Cattapan was able to observe the soldiers' routine. Early on, he obtained a pair of night vision goggles, which eventually gave his large canvases their all-over green hue.

"I immediately realised there was going to be a windfall of visual information," he said.

He attached his digital camera to the night goggles, taking thousands of shots.

"About 100 of them have been really useful in the commissioned work for the War Memorial. One of the beautiful things about digital photos is that they are quick and reviewable. Many of them were taken in the mountainous regions of East Timor, far from the urban environment with which I am usually associated.

"I also painted small watercolour studies of the soldiers during the day. I was fascinated by the ways in which they had to 'make do', such as shaving (using) their vehicle mirrors."

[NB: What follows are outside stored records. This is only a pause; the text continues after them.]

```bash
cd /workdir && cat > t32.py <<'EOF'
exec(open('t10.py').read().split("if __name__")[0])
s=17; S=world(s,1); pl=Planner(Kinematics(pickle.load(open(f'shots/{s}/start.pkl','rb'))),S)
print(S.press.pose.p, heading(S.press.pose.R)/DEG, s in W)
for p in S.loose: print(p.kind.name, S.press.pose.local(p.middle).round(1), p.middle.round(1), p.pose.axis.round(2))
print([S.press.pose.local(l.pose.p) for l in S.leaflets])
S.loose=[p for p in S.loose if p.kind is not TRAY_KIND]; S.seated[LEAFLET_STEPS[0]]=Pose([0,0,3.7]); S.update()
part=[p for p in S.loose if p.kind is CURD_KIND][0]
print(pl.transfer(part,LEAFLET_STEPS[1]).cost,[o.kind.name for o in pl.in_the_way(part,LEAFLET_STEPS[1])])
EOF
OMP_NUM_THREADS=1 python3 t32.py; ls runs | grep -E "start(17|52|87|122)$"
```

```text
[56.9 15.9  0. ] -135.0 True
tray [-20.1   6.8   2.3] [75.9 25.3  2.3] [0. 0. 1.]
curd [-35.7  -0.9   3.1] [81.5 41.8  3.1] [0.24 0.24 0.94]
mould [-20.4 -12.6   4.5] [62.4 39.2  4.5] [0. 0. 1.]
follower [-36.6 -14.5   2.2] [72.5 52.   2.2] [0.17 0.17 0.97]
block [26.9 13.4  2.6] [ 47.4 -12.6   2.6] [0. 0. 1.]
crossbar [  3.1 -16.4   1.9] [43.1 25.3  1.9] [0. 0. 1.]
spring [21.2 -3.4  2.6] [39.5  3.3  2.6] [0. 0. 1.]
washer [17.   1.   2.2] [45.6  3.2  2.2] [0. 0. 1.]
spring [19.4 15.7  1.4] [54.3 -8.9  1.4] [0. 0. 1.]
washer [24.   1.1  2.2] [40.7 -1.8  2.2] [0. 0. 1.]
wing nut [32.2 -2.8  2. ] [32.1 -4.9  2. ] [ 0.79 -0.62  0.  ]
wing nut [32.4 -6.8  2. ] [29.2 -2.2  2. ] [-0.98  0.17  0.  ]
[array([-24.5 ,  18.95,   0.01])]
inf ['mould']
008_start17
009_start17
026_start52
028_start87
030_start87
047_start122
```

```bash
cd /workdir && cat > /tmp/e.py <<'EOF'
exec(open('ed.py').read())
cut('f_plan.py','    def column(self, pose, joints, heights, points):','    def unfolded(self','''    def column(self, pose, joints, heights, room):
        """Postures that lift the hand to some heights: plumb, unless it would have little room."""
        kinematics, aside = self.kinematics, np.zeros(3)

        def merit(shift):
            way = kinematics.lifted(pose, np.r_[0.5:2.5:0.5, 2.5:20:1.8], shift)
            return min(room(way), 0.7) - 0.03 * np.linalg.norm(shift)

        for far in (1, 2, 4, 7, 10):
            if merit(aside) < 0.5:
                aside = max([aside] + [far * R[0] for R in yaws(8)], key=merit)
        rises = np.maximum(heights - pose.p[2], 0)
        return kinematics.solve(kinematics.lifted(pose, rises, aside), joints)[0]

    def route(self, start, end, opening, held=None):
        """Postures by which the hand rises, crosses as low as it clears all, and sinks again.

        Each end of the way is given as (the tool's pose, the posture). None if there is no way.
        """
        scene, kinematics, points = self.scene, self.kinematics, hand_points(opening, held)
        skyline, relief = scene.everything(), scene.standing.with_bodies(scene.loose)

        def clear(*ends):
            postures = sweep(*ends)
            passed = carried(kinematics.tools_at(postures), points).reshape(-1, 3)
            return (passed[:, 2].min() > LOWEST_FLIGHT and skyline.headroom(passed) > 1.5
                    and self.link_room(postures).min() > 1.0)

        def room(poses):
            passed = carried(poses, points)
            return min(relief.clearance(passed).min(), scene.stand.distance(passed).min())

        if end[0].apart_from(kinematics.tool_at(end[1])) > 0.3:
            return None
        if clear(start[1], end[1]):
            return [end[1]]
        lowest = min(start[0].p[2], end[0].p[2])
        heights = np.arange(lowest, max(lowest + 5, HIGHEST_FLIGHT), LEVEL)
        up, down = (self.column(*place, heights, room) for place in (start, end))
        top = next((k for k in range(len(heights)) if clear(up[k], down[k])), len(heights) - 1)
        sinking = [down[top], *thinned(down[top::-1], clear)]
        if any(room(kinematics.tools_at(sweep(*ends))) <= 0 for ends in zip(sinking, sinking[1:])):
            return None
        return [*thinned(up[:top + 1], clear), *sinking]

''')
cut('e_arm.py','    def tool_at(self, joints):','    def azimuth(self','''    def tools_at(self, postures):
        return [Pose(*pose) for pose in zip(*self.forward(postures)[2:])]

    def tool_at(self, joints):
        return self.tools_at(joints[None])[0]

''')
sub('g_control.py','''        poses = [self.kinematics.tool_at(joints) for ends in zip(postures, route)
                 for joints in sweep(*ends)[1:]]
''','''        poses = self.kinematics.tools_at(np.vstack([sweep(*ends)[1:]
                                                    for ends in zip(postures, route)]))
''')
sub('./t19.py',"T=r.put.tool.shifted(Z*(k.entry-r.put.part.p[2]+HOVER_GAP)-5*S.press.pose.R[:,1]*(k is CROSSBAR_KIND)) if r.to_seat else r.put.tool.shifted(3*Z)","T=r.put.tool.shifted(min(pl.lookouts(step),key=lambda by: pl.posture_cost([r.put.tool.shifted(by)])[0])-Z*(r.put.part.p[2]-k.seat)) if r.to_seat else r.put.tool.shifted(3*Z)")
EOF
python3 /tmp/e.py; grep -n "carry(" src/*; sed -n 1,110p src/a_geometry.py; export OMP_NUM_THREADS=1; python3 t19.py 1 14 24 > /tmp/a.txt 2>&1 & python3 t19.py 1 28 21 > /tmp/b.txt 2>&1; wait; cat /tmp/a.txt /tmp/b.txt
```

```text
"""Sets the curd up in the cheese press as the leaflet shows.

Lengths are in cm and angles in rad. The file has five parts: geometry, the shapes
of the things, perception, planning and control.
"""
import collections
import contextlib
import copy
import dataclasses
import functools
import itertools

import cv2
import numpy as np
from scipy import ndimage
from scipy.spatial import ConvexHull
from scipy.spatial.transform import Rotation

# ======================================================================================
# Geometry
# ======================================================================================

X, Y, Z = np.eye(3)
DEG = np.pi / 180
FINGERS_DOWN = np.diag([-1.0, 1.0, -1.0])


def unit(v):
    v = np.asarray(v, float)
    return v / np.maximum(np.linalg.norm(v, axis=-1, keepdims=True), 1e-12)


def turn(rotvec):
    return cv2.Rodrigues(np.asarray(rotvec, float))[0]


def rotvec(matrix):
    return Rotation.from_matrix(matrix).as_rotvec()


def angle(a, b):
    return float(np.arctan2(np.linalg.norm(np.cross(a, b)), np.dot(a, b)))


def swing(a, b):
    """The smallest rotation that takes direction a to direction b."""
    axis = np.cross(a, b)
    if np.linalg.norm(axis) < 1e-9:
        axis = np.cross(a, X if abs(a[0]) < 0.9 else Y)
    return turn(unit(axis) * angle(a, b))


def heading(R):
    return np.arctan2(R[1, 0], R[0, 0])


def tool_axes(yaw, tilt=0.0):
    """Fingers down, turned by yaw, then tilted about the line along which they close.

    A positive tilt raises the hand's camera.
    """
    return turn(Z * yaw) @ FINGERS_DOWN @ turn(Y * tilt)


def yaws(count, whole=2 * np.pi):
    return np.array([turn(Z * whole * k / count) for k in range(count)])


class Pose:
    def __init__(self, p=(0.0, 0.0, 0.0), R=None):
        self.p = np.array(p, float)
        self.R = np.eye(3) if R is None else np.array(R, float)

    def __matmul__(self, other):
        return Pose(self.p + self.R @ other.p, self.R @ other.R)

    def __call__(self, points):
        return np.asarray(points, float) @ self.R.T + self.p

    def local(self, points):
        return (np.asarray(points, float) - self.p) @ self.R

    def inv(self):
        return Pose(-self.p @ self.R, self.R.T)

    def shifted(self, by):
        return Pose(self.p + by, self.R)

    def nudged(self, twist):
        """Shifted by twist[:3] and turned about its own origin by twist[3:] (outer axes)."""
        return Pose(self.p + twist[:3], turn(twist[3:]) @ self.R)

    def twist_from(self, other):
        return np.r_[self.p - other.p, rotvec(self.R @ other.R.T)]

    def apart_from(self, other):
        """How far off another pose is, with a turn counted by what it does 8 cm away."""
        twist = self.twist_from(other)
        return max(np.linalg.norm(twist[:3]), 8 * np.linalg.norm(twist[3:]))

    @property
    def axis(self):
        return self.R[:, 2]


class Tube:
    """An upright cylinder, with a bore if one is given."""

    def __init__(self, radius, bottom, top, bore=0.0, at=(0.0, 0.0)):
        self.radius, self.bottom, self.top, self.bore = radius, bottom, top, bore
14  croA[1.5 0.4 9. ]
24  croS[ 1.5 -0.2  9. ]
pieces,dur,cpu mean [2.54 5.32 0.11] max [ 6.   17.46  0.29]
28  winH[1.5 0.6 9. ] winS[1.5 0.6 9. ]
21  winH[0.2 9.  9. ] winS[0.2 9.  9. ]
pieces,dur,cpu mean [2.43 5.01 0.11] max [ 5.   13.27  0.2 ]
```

Charles Green, associate professor of contemporary art at the University of Melbourne, will share the ARC grant with Cattapan. He, along with his art partner Lyndell Brown, has been visiting Australian bases in Iraq and Afghanistan.

"The most astounding experience was a Chinook night flight into the Taliban-controlled desert out from Kandahar, static sparks flying off the rotor blades as the helicopter made a simulated emergency landing in the desert in absolute, glorious, black darkness," he recalls.

The ARC research grant, titled War and Peace: How and Why Contemporary Conflict and its Aftermath is Framed by War Art, will occupy them for the next three years.

"We selected two wars in which Australia had been involved, Vietnam and Iraq, and two peacekeeping operations, East Timor and Israel," he said. "As in East Timor, where Australian soldiers were involved in actually fighting Indonesian surrogates, in Lebanon Australian peacekeepers were attacked by Israelis. Nothing is closer to the national consciousness than war. Knowledge of war, especially the emotional investment in it by the citizenry, is very much governed by images."

Indeed, without such projects, our knowledge would probably be limited to authorised sound bites, US generals preaching to us in front of the Stars and Stripes and Ministry of Defence statements outside Whitehall. Artists make war real and personal.